ESOL intermediate classes main idea and information stated in the text. Not mastering it. Part is the problem is that the 7th graders are still adjusting and not understanding that they are in middle school and it no longer works to do minimal work and get the grades. Progress reports should take care of this. The side conversations are continuing no matter what I do. I finally had to get mad and yell. The 8th graders are low but are mastering the skills. I am now pulling out the learning cards and making new ones to use with them. I am also going to move them into small groups and do a rotation. Lessons will be DLP, cards, and now adding poetry in. 2b needs the informational text worked on.
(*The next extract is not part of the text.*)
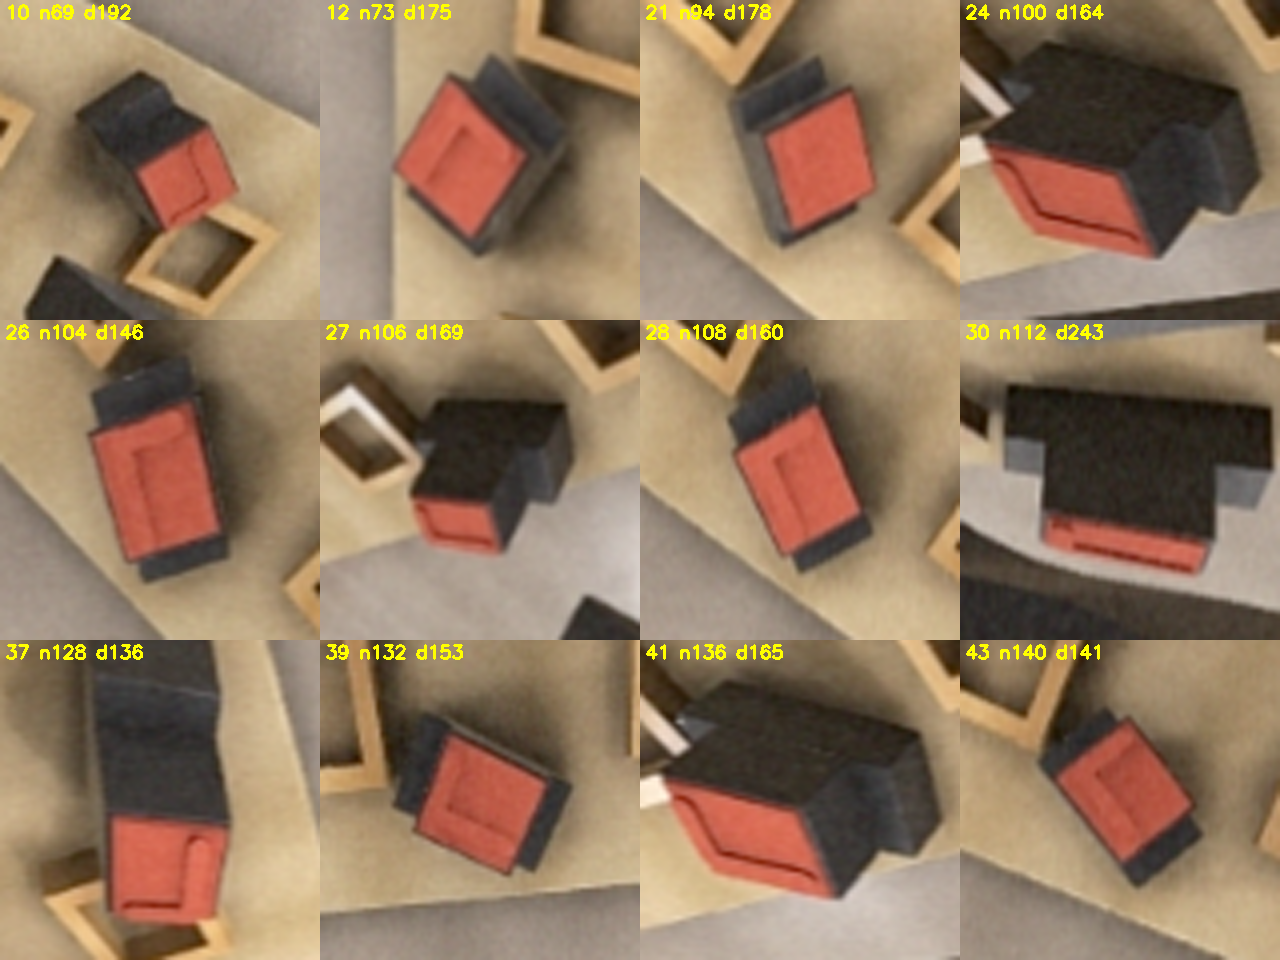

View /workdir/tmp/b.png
Intervention class- I am so not happy with this class and the students know it. THe behaviors are showing it. My original thought with this class was to do context clues and the matching MSA skills and writing. It changed into a RELA class and it was too much to plan something different for that class that they had not had on top of what I am planning for the other classes. I did a lot of thinking last weekend and on Monday at my training and decided to go back to my original plan. As D.Y. explained writing was low across the county and I what I was blaming myself for was not true. While I can take part of the blame for the 8th graders because I did not teach it much last year and what I did teach was based on something that was not being accessed in the same way or amount. What I did do would have been good enough but not with the new test. I am starting over with this class and will teach writing the way I know how to – I am going back to the ‘old’ way. The way that I taught it 20+ years ago. Common Core is taking it back to that type of teaching.
Personal note: the school retreat. While I would love to go, I don’t want to. I have to leave home for the weekend, leave K alone (I know she is old enough but), I am putting so much time in at school and at home that I am exhausted when I get home on Friday’s I sleep for 12 to 16 hours on Friday night into Saturday. I also have too many issues with people, that spending the weekend with them is too much. My body is not handing my hours at all. My hands hurt by the end of the week, my hips and back don’t want to move in the morning (it takes meds to get me to the point that I can shower) and at night I can’t walk. I do not want to show these people how much pain I am in and what it is taking me just to come to work. I am doing the best I can and am not sure if it is good enough.